Maria era o nome mais comum no tempo de Jesus, por isso, quando se nomeava
alguma Maria, juntava-se alguma designação: “Maria, esposa de”, ou “Maria, mãe
de”, ou “Maria, irmã de”. Neste caso, se diz “Madalena” porque ela havia
nascido num povoado chamado “Magdala”, ou seja, Madalena não era um nome, mas
um apelido referente ao seu lugar de origem.
No Evangelho – A
segunda vez em que Madalena aparece é no momento da crucificação de Jesus; ela
está presente com as “outras” Marias e Salomé. A terceira vez que aparece nos
Evangelhos é na retirada de Jesus da cruz, junto com José de Arimateia. A
quarta vez é na madrugada do domingo de Páscoa, quando foi visitar o túmulo de
Jesus. Maria Madalena é mencionada uma quinta vez, quando, ao sair do sepulcro,
tem um fascinante encontro com Cristo ressuscitado.
Razões – Que
razões teriam levado à identificação de Madalena como prostituta? A primeira
explicação está no final do capítulo 7 do Evangelho de Lucas, lido neste final
de semana. Jesus foi comer na casa de um fariseu chamado Simão. Quando estava
na mesa, apareceu uma mulher pecadora, que lavou os pés dele com lágrimas e os enxugou
com os próprios cabelos. O dono da casa reconheceu a mulher como prostituta e
assustou-se ao ver que Jesus se deixou ser tocado por ela. Na sequência do
texto, inicia-se o capítulo 8 de Lucas, que menciona o nome de Madalena (Lc
8,1-3) Os cristãos relacionaram os textos, ligando a imagem da prostituta à de Madalena.
Outro engano –
No Evangelho de Marcos é apresentada a história de que Jesus, na cidade de
Betânia, encontrou-se com uma mulher que derramou um frasco de perfume em sua cabeça. Esta
mulher, por fazer algo semelhante à pecadora (de Lucas) foi também identificada
como Maria Madalena. Assim, as três mulheres (Maria Madalena que seguia Jesus,
a pecadora anônima e a mulher de Betânia) passaram a ser uma só pessoa,
identificada como Maria Madalena.
Mais enganos –
No Evangelho de João, capítulo 4, Jesus se encontra (junto ao poço de Jacó) com
uma promíscua samaritana, que já havia se relacionado com seis maridos. Embora
o Evangelho não apresente qualquer identificação desta samaritana, ela também
foi nomeada como Maria Madalena. O maior de todos os enganos relaciona-se ao
capítulo 8 do Evangelho de João: a mulher surpreendida em adultério, prestes a
ser apedrejada pelos judeus, também foi identificada como Maria Madalena.
A Igreja –
Muitos Papas e Santos da Igreja se opuseram a este erro histórico dentro da
Igreja, entre eles, Santo Agostinho (século IV) e Santo Ambrósio (século IV). Mas
o Papa Gregório Magno, numa célebre homilia pronunciada em 14 de setembro do
ano 591, afirmou: “Pensamos que aquela a quem Lucas denomina pecadora e que
João chama de Maria, designa essa Maria de quem foram expulsos sete demônios”.

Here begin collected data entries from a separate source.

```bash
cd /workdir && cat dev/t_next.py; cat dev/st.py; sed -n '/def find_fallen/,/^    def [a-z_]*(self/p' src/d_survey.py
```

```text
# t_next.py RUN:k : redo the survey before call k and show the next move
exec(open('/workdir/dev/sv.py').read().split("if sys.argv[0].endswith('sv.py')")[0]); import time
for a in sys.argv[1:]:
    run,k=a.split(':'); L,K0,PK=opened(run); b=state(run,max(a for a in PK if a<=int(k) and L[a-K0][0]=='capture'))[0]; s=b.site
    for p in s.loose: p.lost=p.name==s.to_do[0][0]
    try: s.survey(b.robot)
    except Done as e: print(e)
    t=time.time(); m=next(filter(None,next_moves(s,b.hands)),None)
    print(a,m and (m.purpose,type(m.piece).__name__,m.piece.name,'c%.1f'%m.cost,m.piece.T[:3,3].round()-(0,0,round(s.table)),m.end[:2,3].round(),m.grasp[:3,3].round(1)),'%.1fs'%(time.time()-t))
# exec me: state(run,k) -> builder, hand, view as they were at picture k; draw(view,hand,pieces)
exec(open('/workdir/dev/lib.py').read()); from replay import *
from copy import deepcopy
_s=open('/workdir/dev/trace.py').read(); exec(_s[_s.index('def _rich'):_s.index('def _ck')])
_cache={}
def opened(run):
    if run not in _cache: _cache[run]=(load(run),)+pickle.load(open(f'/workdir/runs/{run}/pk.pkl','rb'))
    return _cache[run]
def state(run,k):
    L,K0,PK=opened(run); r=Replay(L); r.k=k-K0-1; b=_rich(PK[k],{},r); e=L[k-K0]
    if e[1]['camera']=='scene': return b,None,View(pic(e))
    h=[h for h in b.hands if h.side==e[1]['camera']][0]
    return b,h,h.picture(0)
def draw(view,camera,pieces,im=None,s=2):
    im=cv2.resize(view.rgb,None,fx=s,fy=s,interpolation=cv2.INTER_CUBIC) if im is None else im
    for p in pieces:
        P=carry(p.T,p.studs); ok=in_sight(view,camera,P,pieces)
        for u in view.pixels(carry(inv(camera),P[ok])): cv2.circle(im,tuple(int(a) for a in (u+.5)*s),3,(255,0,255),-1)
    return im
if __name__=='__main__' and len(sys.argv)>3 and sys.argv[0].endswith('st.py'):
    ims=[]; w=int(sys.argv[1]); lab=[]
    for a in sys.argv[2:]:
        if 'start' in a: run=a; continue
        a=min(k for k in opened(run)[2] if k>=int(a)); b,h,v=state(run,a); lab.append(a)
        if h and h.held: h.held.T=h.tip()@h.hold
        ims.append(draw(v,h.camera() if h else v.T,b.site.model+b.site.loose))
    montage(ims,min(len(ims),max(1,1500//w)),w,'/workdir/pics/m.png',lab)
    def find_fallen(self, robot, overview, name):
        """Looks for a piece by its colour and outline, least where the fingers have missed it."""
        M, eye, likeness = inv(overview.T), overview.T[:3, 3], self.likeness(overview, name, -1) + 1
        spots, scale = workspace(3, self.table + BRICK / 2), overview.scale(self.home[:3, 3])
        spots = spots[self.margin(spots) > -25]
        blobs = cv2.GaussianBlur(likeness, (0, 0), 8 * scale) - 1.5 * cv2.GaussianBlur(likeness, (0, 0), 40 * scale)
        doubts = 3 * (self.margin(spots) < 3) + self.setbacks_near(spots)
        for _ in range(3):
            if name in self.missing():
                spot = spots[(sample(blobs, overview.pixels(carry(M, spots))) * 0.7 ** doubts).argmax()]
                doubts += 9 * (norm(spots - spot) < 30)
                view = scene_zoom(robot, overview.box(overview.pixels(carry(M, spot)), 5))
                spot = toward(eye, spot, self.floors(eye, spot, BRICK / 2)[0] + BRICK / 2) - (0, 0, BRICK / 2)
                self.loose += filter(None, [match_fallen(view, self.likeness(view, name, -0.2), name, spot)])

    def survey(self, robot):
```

Assim, a partir do século VII a Igreja passou a sustentar, unanimemente, que as
três mulheres eram uma só.
Estudos atuais –
Atualmente, num estudo mais detalhado, os exegetas, têm repudiado essa
identificação, sustentando que são três pessoas distintas: a primeira (Lc
8,1-3) é Maria Madalena, que não tinha uma vida pecadora, mas “os sete demônios”
(que se referem a alguma enfermidade); a pecadora pública (Lc 7, 36-50) é uma
segunda mulher, que lava os pés de Jesus com lágrimas e enxuga com os cabelos,
na tentativa de buscar perdão dos pecados; e a terceira mulher (distinta das
duas primeiras) derrama perfume na cabeça de Jesus (Mc 14, 3-9).